2014: Why hasn't Berkshire made more foreign investments?
GREGG WARREN: Thank you, Warren.
You’ve been pretty explicit about your acquisition criteria over the years, and some years ago, perhaps around the time of the ISCAR deal, you mentioned at one of the annual meetings that a concerted effort was being made to make non-U.S. companies more aware of Berkshire’s positive attributes as a preferred acquirer.
Yet, despite the higher proportion of large family-owned businesses in places like Europe and the fact that over half of the world’s listed market cap currently comes from outside of the U.S., Berkshire has deployed very little capital outside of the U.S. with just ISCAR, and more recently AltaLink, coming to mind.
Is the U.S. truly that much more attractive a destination for capital, or is there some other reason why the firm has not deployed serious capital outside of the region?
WARREN BUFFETT: Yeah, no, we’ve never turned down a chance to make a significant acquisition outside the United States because of any feeling we’d much rather be doing something in the United States.
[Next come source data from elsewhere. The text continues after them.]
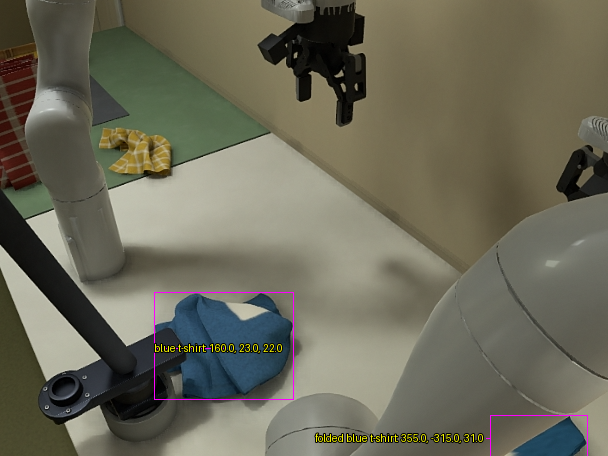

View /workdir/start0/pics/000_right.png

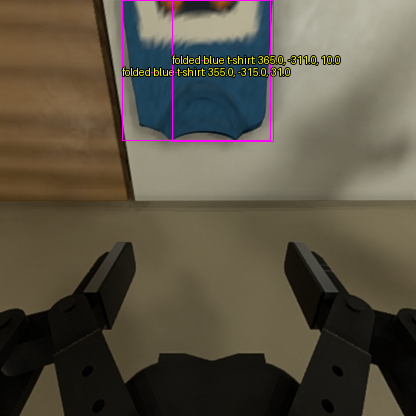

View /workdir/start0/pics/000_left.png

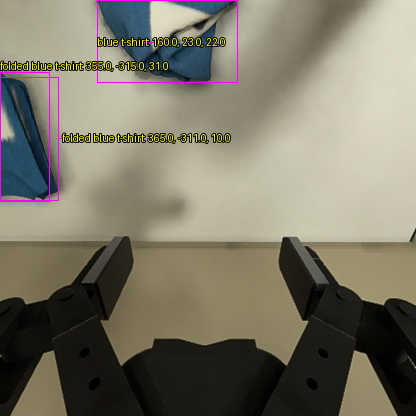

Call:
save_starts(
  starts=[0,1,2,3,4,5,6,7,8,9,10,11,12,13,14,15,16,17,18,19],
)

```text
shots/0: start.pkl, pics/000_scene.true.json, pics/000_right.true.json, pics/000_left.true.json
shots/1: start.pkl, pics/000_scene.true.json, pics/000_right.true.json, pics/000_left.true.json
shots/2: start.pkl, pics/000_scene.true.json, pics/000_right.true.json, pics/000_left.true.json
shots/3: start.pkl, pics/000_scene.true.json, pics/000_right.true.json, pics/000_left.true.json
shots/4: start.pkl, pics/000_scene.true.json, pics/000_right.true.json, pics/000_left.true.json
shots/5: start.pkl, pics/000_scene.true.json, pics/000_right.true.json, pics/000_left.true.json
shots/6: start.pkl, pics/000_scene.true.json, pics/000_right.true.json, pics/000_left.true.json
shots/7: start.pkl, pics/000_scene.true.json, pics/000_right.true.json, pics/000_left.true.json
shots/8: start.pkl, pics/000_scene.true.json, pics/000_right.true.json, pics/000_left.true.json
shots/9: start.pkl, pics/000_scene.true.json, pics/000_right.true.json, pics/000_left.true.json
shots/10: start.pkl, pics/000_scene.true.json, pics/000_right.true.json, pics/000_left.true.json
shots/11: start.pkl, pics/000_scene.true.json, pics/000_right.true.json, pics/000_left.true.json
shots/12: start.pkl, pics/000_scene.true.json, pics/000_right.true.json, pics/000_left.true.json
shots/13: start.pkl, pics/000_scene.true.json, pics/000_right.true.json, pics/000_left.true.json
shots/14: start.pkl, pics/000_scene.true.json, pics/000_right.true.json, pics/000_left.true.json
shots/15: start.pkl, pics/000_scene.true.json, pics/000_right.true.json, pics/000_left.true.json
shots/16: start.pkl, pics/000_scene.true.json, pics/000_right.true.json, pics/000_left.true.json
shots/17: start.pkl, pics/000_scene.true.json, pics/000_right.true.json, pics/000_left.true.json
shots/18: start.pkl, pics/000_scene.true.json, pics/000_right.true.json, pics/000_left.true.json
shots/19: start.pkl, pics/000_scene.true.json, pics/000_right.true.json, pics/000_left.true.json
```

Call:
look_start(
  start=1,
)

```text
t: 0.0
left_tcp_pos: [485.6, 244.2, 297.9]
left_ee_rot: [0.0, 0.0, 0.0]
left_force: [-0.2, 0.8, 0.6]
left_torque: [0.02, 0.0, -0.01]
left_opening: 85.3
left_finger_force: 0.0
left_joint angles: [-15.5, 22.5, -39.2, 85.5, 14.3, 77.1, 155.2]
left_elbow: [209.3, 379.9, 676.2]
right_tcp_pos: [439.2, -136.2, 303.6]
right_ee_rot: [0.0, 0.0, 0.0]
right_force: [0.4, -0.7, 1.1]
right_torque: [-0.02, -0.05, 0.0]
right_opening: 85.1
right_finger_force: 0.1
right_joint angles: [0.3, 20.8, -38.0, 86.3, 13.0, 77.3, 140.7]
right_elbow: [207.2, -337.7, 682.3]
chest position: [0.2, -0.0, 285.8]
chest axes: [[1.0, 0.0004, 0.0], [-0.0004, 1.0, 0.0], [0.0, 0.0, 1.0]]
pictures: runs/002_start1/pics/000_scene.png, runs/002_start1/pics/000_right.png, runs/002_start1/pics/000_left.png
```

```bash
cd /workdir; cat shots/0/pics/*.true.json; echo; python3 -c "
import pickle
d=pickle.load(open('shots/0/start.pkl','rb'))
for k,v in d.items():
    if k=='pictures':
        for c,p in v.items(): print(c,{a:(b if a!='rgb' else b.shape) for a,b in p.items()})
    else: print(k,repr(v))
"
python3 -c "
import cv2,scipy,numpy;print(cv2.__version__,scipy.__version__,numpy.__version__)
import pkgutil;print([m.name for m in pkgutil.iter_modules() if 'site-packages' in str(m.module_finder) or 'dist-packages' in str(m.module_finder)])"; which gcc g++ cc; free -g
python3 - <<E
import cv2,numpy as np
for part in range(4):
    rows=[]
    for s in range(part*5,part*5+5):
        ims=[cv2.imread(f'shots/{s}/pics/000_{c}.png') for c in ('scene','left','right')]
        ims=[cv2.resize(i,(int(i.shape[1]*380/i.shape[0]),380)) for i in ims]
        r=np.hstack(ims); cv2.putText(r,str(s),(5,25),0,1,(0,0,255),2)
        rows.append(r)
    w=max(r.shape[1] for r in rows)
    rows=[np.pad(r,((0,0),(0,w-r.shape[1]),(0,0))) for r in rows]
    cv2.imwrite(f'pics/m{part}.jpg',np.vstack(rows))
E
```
We just — you know, you mentioned the Alberta deal.
But we have not had as much luck getting on the radar screen of owners around the world as we have in the United States.
Our best bet, by far, in buying a business is to buy it from the family of a founder or the founder himself or herself. So we’ve, you know, that’s our strong suit, and in the United States I think almost anybody that fits in that category with a business of size thinks of us. And a fair number would prefer us.
I don’t think that same — I think there’s some recognition outside the U.S. Certainly when we heard from ISCAR, that was in 2006, Eitan Wertheimer said, he wrote me a letter, I’d never heard of him before, I’d never heard of the company. And he said the family had thought about it, and we were the only company to which they wanted to sell, and if they didn’t sell it to us, they weren’t going to sell it.
So, there’s some awareness. But I’ve been a little disappointed in that we haven’t had better luck outside the country. And we’ll keep working at it and see what happens.
Incidentally, I just talked to Jacob Harpaz, who does an incredible job of running ISCAR. I talked to him yesterday when I was touring the exhibition hall.
They set a new record in April. Now, that won’t be the last new record they set. But that may have some slight meaning, in terms of how world business is doing, because they sell, you know, these tiny little cutting tools, and so on, that go into basic industry all over the world.
And people don’t buy those because they — you know, they’re going look pretty in their offices or anything else, they buy them because they’re using them up. And, it was a record in April. March had been extremely good, too. So they are seeing strength in the business that certainly would make it hard to believe there’s weakness going on throughout the industrial world.
ISCAR’s been a wonderful company for us. The people have been sensational. The business is extraordinary. It just is — it fits us so well that I just wish I could find a few more like it out there.
But this year, aside from the one we announced yesterday, we have not been contacted by any significant ones that made sense. We have heard from people over the last five years, I mean, we’ve — fair number. But nothing that really makes sense. But we’ll keep trying.